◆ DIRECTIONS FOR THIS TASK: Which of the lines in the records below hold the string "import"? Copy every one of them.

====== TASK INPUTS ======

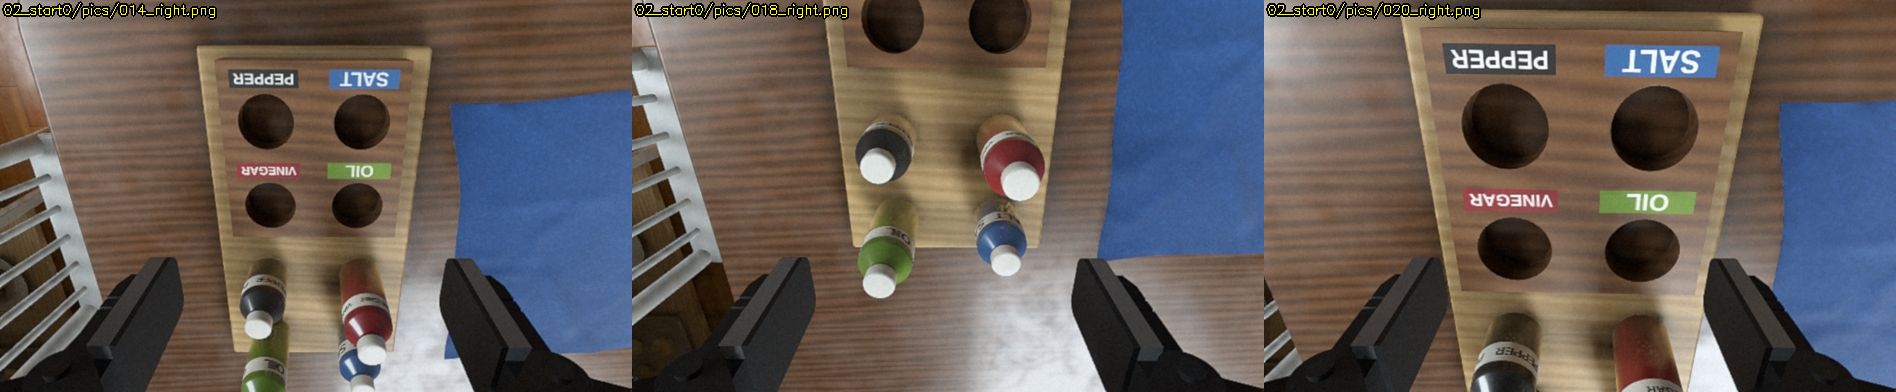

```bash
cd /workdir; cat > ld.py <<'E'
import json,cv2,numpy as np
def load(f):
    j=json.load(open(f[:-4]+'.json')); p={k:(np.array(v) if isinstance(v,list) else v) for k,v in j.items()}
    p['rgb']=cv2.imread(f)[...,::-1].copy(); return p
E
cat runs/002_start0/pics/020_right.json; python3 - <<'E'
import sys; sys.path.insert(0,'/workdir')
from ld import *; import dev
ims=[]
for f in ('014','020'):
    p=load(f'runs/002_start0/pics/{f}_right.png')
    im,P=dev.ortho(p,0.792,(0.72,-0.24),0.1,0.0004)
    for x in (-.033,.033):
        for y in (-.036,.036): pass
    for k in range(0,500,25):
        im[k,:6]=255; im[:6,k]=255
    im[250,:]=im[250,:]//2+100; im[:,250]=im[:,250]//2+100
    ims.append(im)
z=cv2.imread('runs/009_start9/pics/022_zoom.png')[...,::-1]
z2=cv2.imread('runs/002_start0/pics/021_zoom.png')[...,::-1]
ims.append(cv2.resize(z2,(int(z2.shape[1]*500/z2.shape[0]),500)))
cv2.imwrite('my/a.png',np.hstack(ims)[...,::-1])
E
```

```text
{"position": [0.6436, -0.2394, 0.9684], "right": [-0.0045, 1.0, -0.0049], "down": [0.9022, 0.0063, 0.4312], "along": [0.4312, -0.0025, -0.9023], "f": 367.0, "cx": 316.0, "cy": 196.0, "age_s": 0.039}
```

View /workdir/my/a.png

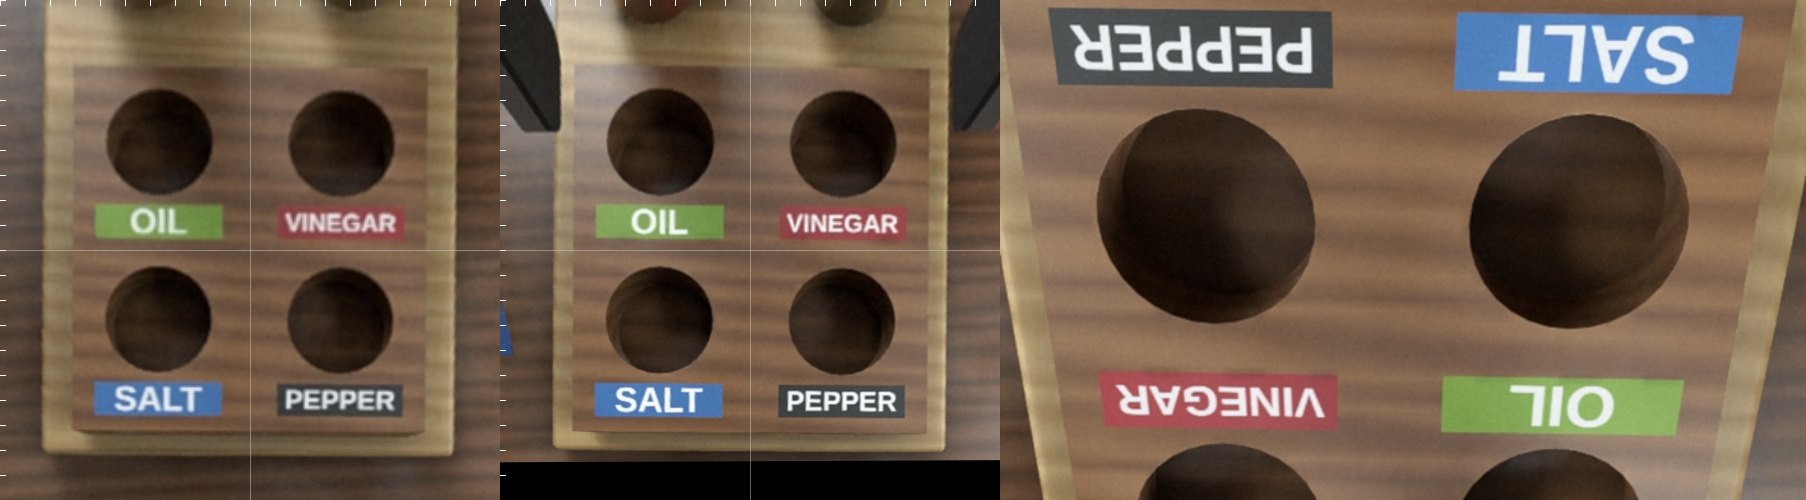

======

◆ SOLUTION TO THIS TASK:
import json,cv2,numpy as np
import sys; sys.path.insert(0,'/workdir')
from ld import *; import dev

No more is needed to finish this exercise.